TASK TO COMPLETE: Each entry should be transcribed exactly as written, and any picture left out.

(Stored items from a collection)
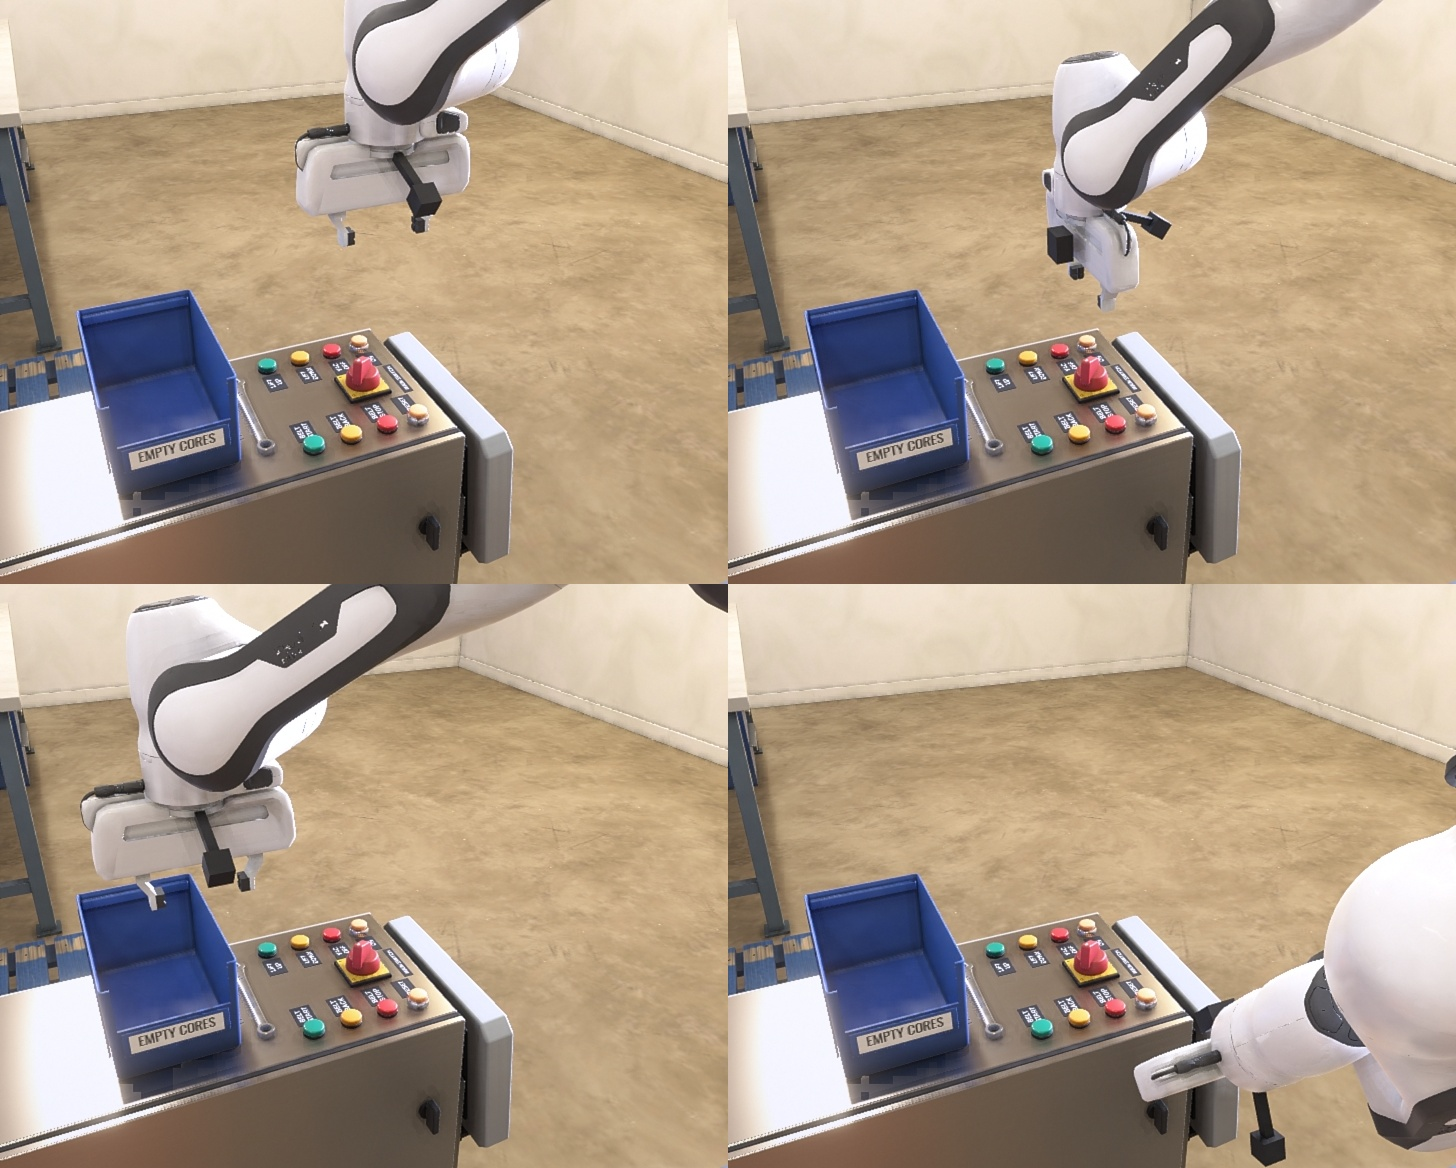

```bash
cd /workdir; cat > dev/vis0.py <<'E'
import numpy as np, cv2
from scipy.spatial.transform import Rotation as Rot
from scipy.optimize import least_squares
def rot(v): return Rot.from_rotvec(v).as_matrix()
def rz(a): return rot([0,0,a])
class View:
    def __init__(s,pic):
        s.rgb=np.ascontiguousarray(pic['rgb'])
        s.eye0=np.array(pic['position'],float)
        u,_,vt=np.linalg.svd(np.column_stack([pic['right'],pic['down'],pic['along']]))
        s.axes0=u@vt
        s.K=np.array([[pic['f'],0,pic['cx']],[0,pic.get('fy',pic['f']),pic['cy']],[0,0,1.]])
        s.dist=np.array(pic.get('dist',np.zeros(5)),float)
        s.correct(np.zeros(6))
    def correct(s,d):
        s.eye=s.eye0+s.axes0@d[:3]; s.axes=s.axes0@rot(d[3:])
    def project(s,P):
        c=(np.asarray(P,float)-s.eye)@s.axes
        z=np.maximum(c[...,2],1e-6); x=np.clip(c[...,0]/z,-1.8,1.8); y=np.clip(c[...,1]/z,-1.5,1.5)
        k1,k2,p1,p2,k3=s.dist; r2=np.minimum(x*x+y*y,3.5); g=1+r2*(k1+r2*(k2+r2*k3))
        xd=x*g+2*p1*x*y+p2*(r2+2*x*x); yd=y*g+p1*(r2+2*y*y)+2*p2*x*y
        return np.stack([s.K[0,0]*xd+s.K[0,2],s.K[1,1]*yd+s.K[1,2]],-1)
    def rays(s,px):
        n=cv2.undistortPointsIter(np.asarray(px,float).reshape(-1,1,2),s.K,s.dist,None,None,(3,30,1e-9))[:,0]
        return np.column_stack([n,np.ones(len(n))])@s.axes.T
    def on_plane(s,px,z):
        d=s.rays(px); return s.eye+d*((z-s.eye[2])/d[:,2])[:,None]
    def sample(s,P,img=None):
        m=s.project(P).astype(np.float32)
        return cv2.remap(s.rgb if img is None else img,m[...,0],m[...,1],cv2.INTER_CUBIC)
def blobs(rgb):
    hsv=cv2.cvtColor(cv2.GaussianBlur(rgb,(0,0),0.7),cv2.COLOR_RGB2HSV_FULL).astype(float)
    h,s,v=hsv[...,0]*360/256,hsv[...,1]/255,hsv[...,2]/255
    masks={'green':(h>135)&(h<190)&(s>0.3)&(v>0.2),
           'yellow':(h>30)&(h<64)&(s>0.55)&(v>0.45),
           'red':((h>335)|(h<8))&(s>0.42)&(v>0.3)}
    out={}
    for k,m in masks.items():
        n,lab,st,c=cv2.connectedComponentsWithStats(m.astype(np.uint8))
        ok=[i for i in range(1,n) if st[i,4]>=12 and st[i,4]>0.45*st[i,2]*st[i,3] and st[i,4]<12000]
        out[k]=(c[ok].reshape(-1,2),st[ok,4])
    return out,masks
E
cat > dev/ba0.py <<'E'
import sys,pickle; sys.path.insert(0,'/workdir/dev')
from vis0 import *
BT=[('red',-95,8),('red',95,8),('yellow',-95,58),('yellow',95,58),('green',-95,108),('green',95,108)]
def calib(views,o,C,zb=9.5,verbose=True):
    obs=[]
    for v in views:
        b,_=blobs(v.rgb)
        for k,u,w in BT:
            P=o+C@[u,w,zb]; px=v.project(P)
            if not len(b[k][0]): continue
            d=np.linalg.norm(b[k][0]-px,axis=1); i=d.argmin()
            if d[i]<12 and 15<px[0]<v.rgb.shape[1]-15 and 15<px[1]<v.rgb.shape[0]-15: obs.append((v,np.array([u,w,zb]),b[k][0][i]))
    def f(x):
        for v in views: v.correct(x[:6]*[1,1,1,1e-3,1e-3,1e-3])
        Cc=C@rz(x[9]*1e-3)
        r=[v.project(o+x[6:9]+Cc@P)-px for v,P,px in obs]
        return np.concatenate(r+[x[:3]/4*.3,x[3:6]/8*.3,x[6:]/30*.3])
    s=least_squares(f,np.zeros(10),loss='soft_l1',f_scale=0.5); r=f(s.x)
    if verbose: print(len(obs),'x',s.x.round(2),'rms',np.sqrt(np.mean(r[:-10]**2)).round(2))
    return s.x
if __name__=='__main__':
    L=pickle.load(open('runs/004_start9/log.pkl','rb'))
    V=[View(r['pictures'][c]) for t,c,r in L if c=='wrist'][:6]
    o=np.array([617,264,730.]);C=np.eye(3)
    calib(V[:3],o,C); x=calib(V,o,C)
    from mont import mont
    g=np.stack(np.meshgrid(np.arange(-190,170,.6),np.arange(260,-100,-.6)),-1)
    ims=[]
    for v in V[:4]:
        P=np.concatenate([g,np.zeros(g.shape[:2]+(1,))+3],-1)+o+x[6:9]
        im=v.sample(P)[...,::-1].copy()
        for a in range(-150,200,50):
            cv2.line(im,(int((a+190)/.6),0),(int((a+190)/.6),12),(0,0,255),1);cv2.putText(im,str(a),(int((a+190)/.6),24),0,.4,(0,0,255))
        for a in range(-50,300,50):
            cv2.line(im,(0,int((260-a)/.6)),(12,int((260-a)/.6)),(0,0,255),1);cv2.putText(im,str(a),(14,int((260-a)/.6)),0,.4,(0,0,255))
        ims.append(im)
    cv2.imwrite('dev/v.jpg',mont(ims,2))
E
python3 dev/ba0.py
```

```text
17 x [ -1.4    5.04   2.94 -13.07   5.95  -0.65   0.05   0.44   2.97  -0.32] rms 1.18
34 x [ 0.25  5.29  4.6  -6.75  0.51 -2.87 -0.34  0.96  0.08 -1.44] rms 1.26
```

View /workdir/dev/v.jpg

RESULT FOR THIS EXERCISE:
```bash
cd /workdir; cat > dev/vis0.py <<'E'
import numpy as np, cv2
from scipy.spatial.transform import Rotation as Rot
from scipy.optimize import least_squares
def rot(v): return Rot.from_rotvec(v).as_matrix()
def rz(a): return rot([0,0,a])
class View:
    def __init__(s,pic):
        s.rgb=np.ascontiguousarray(pic['rgb'])
        s.eye0=np.array(pic['position'],float)
        u,_,vt=np.linalg.svd(np.column_stack([pic['right'],pic['down'],pic['along']]))
        s.axes0=u@vt
        s.K=np.array([[pic['f'],0,pic['cx']],[0,pic.get('fy',pic['f']),pic['cy']],[0,0,1.]])
        s.dist=np.array(pic.get('dist',np.zeros(5)),float)
        s.correct(np.zeros(6))
    def correct(s,d):
        s.eye=s.eye0+s.axes0@d[:3]; s.axes=s.axes0@rot(d[3:])
    def project(s,P):
        c=(np.asarray(P,float)-s.eye)@s.axes
        z=np.maximum(c[...,2],1e-6); x=np.clip(c[...,0]/z,-1.8,1.8); y=np.clip(c[...,1]/z,-1.5,1.5)
        k1,k2,p1,p2,k3=s.dist; r2=np.minimum(x*x+y*y,3.5); g=1+r2*(k1+r2*(k2+r2*k3))
        xd=x*g+2*p1*x*y+p2*(r2+2*x*x); yd=y*g+p1*(r2+2*y*y)+2*p2*x*y
        return np.stack([s.K[0,0]*xd+s.K[0,2],s.K[1,1]*yd+s.K[1,2]],-1)
    def rays(s,px):
        n=cv2.undistortPointsIter(np.asarray(px,float).reshape(-1,1,2),s.K,s.dist,None,None,(3,30,1e-9))[:,0]
        return np.column_stack([n,np.ones(len(n))])@s.axes.T
    def on_plane(s,px,z):
        d=s.rays(px); return s.eye+d*((z-s.eye[2])/d[:,2])[:,None]
    def sample(s,P,img=None):
        m=s.project(P).astype(np.float32)
        return cv2.remap(s.rgb if img is None else img,m[...,0],m[...,1],cv2.INTER_CUBIC)
def blobs(rgb):
    hsv=cv2.cvtColor(cv2.GaussianBlur(rgb,(0,0),0.7),cv2.COLOR_RGB2HSV_FULL).astype(float)
    h,s,v=hsv[...,0]*360/256,hsv[...,1]/255,hsv[...,2]/255
    masks={'green':(h>135)&(h<190)&(s>0.3)&(v>0.2),
           'yellow':(h>30)&(h<64)&(s>0.55)&(v>0.45),
           'red':((h>335)|(h<8))&(s>0.42)&(v>0.3)}
    out={}
    for k,m in masks.items():
        n,lab,st,c=cv2.connectedComponentsWithStats(m.astype(np.uint8))
        ok=[i for i in range(1,n) if st[i,4]>=12 and st[i,4]>0.45*st[i,2]*st[i,3] and st[i,4]<12000]
        out[k]=(c[ok].reshape(-1,2),st[ok,4])
    return out,masks
E
cat > dev/ba0.py <<'E'
import sys,pickle; sys.path.insert(0,'/workdir/dev')
from vis0 import *
BT=[('red',-95,8),('red',95,8),('yellow',-95,58),('yellow',95,58),('green',-95,108),('green',95,108)]
def calib(views,o,C,zb=9.5,verbose=True):
    obs=[]
    for v in views:
        b,_=blobs(v.rgb)
        for k,u,w in BT:
            P=o+C@[u,w,zb]; px=v.project(P)
            if not len(b[k][0]): continue
            d=np.linalg.norm(b[k][0]-px,axis=1); i=d.argmin()
            if d[i]<12 and 15<px[0]<v.rgb.shape[1]-15 and 15<px[1]<v.rgb.shape[0]-15: obs.append((v,np.array([u,w,zb]),b[k][0][i]))
    def f(x):
        for v in views: v.correct(x[:6]*[1,1,1,1e-3,1e-3,1e-3])
        Cc=C@rz(x[9]*1e-3)
        r=[v.project(o+x[6:9]+Cc@P)-px for v,P,px in obs]
        return np.concatenate(r+[x[:3]/4*.3,x[3:6]/8*.3,x[6:]/30*.3])
    s=least_squares(f,np.zeros(10),loss='soft_l1',f_scale=0.5); r=f(s.x)
    if verbose: print(len(obs),'x',s.x.round(2),'rms',np.sqrt(np.mean(r[:-10]**2)).round(2))
    return s.x
if __name__=='__main__':
    L=pickle.load(open('runs/004_start9/log.pkl','rb'))
    V=[View(r['pictures'][c]) for t,c,r in L if c=='wrist'][:6]
    o=np.array([617,264,730.]);C=np.eye(3)
    calib(V[:3],o,C); x=calib(V,o,C)
    from mont import mont
    g=np.stack(np.meshgrid(np.arange(-190,170,.6),np.arange(260,-100,-.6)),-1)
    ims=[]
    for v in V[:4]:
        P=np.concatenate([g,np.zeros(g.shape[:2]+(1,))+3],-1)+o+x[6:9]
        im=v.sample(P)[...,::-1].copy()
        for a in range(-150,200,50):
            cv2.line(im,(int((a+190)/.6),0),(int((a+190)/.6),12),(0,0,255),1);cv2.putText(im,str(a),(int((a+190)/.6),24),0,.4,(0,0,255))
        for a in range(-50,300,50):
            cv2.line(im,(0,int((260-a)/.6)),(12,int((260-a)/.6)),(0,0,255),1);cv2.putText(im,str(a),(14,int((260-a)/.6)),0,.4,(0,0,255))
        ims.append(im)
    cv2.imwrite('dev/v.jpg',mont(ims,2))
E
python3 dev/ba0.py
```

```text
17 x [ -1.4    5.04   2.94 -13.07   5.95  -0.65   0.05   0.44   2.97  -0.32] rms 1.18
34 x [ 0.25  5.29  4.6  -6.75  0.51 -2.87 -0.34  0.96  0.08 -1.44] rms 1.26
```

View /workdir/dev/v.jpg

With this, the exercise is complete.